Ability to perceive and ability to approach or be approachable
‘Ability to perceive’ relates to patients perceiving the need for care and their perceptions about potential engagement with services, mediated by expectations and trust. ‘Ability to approach and be approachable’ includes both staff’s ability to approach patients via outreach and their approachability, shaped by information available to patients about services and transparency of care processes.11
Approachability of services was affected by general practices’ efforts to control practice space(s) to reduce COVID-19 spread. Associated changes to access arrangements, particularly increased remote consultations and care navigation, were seen by some patients as exceptional rather than a direction of travel dramatically accelerated by the pandemic. Some patients appreciated the increased flexibility associated with remote appointments; others found the emphasis on the technology, systems and processes associated with them—particularly telephone and online appointment request tools—reduced approachability (A823k, FG(07/22)).

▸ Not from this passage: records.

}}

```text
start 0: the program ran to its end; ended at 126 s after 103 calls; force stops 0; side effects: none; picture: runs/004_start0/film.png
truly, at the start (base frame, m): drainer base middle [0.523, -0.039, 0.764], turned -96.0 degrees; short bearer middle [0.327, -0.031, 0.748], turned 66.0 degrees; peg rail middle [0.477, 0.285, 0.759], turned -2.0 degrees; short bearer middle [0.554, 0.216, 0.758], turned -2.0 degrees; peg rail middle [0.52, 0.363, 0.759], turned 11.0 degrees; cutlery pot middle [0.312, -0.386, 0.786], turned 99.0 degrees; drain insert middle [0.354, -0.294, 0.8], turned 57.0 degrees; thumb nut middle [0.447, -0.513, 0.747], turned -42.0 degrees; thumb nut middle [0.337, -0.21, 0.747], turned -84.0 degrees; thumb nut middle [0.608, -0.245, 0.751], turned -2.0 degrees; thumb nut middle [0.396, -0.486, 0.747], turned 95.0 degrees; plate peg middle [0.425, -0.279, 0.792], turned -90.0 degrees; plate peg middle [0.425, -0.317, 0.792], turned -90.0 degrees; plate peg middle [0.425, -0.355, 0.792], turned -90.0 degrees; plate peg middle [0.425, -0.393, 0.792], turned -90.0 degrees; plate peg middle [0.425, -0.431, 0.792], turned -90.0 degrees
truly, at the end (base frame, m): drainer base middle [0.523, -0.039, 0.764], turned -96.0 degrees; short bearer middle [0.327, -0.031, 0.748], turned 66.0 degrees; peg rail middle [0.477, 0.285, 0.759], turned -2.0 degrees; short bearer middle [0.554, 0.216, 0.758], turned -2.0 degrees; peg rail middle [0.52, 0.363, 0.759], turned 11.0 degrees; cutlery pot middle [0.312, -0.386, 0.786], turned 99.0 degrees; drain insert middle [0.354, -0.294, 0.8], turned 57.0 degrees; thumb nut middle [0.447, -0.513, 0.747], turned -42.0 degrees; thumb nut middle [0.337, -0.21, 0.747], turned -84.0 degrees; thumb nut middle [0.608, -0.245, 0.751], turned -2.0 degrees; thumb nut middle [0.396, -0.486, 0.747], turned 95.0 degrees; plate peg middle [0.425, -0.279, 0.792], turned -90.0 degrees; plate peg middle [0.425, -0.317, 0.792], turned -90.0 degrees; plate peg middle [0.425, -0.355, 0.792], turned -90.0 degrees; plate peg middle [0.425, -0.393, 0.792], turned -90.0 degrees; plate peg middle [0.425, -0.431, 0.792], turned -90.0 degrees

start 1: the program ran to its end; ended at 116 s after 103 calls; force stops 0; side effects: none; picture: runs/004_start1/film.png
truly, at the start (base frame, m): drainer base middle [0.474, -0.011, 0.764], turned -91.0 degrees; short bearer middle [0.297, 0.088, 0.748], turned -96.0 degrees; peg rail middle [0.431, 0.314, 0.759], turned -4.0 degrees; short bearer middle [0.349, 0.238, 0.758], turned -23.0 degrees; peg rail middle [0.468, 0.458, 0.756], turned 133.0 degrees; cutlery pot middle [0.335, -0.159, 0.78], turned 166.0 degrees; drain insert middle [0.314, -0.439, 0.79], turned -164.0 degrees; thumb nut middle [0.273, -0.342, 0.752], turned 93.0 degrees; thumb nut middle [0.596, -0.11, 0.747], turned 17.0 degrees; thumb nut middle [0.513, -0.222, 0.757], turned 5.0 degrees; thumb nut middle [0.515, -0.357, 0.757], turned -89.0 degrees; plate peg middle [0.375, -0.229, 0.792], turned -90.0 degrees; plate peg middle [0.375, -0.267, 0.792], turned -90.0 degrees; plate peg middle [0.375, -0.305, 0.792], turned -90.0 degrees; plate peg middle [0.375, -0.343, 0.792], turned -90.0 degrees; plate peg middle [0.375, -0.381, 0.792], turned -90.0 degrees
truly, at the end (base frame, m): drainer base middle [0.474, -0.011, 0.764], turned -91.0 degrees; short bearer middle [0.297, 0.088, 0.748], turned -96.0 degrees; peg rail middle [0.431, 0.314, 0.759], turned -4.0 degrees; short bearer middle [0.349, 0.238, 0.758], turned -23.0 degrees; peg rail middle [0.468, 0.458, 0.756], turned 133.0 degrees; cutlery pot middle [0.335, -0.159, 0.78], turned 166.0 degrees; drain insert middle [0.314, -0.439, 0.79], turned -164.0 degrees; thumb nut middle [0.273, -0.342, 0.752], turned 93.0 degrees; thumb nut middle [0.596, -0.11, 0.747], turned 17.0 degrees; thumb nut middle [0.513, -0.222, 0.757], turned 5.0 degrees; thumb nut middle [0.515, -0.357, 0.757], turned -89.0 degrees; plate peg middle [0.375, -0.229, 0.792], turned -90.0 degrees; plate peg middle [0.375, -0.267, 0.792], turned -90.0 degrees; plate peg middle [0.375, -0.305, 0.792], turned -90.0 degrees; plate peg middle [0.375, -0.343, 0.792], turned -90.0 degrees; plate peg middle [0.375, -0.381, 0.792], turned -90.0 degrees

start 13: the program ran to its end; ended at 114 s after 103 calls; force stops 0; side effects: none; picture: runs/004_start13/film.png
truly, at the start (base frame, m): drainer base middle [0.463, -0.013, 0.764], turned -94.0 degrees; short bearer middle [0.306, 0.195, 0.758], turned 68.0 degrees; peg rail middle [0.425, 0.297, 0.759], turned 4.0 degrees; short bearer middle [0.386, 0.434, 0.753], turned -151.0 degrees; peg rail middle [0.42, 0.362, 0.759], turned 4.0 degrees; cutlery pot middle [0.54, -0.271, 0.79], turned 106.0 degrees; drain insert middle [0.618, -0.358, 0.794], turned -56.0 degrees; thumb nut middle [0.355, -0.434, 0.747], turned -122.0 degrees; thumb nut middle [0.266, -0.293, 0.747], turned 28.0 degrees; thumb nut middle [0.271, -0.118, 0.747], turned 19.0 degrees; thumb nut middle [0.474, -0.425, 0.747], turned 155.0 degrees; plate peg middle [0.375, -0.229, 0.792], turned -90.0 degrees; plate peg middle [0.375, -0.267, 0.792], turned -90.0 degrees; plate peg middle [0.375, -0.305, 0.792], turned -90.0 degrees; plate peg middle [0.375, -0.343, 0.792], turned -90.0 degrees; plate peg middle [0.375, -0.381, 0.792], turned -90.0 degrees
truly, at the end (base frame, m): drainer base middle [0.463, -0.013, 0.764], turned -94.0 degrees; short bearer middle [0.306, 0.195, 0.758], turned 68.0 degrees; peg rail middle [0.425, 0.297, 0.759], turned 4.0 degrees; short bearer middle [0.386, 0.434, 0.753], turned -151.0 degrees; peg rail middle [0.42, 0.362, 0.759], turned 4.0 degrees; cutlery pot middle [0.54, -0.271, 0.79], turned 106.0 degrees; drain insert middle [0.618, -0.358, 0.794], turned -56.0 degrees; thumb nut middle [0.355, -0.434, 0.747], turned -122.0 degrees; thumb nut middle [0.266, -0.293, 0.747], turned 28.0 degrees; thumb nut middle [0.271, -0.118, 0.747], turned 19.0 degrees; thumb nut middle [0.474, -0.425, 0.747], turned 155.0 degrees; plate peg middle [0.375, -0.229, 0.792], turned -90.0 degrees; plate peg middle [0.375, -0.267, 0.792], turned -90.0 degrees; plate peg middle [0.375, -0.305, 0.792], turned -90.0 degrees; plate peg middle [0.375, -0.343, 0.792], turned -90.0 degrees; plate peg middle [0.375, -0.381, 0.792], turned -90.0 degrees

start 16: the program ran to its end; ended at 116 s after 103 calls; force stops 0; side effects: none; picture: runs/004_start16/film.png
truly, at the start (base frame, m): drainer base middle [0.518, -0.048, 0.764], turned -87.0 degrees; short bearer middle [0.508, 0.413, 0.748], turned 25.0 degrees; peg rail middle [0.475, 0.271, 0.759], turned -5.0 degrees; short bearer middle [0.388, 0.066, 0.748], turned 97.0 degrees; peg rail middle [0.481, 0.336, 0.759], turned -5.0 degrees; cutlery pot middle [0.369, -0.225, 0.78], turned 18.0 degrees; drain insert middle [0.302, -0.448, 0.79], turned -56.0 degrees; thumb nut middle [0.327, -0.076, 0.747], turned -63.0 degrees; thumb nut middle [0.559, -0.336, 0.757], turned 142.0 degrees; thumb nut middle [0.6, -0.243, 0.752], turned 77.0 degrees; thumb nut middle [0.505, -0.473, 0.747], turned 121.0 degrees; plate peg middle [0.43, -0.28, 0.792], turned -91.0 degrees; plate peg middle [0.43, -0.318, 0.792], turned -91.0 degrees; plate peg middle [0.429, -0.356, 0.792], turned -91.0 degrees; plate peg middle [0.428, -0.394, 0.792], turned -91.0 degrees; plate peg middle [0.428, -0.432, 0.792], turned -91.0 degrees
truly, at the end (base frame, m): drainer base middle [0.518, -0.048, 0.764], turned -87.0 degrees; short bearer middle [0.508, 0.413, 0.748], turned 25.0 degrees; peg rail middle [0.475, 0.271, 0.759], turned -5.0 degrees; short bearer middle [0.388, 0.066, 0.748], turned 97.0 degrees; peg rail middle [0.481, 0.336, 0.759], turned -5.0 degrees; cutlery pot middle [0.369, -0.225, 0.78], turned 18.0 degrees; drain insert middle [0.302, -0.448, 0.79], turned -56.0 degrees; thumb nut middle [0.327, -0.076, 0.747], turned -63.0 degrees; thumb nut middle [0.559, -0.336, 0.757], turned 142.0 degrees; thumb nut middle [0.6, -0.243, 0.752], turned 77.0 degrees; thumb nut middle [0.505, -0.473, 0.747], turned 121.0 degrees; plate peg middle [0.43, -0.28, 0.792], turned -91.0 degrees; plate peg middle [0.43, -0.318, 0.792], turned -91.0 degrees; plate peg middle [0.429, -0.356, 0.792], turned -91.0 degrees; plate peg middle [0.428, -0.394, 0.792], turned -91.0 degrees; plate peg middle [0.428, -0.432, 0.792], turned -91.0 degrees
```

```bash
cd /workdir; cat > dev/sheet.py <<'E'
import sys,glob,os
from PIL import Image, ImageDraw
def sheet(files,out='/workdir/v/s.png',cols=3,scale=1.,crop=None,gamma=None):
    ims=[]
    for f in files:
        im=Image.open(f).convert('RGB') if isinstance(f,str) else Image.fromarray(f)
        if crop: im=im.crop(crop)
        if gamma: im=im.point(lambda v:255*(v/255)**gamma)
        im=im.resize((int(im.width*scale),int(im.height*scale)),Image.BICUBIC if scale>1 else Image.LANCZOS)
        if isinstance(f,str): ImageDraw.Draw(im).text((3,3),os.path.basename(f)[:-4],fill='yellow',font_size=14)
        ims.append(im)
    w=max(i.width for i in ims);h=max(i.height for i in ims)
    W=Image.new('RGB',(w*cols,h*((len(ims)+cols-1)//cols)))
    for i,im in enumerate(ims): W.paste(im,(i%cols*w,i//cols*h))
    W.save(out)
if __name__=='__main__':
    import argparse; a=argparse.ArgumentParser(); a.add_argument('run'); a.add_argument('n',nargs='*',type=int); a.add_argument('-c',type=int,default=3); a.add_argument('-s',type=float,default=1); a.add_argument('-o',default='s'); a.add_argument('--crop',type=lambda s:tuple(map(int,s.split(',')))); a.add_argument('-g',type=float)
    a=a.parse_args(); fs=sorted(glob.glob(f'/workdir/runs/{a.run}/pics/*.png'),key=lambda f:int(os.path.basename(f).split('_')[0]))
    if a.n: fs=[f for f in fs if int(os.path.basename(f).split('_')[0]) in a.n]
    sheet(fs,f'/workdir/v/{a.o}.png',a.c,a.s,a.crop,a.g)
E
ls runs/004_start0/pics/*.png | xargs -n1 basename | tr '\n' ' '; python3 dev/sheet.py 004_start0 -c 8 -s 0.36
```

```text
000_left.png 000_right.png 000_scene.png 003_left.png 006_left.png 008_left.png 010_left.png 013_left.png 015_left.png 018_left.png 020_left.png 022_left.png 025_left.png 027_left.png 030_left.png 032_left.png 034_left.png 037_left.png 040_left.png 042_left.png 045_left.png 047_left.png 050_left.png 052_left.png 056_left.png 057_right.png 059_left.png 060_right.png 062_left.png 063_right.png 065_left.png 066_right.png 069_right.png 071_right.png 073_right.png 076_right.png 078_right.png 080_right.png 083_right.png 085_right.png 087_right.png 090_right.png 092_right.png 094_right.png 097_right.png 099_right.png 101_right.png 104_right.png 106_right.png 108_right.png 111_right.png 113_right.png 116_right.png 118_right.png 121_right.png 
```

There was a sense expressed by some patients that they no longer knew the expectations of them as patients, which reflects the concept and theory of candidacy,23 and found the array of options for engaging with their practice overwhelming. This created unpredictability about what would happen, often seen through the ‘COVID-19-related changes’ lens, and contrasted with simpler, more predictable arrangements pre-pandemic such as arriving at the practice, taking a numbered ticket and waiting (A2246, FG(06/22)). This connected to a broader narrative that, by mid-2022, the pandemic was being used as an excuse for introducing access and service delivery arrangements which were unsatisfactory for patients but preferable to staff in general practice.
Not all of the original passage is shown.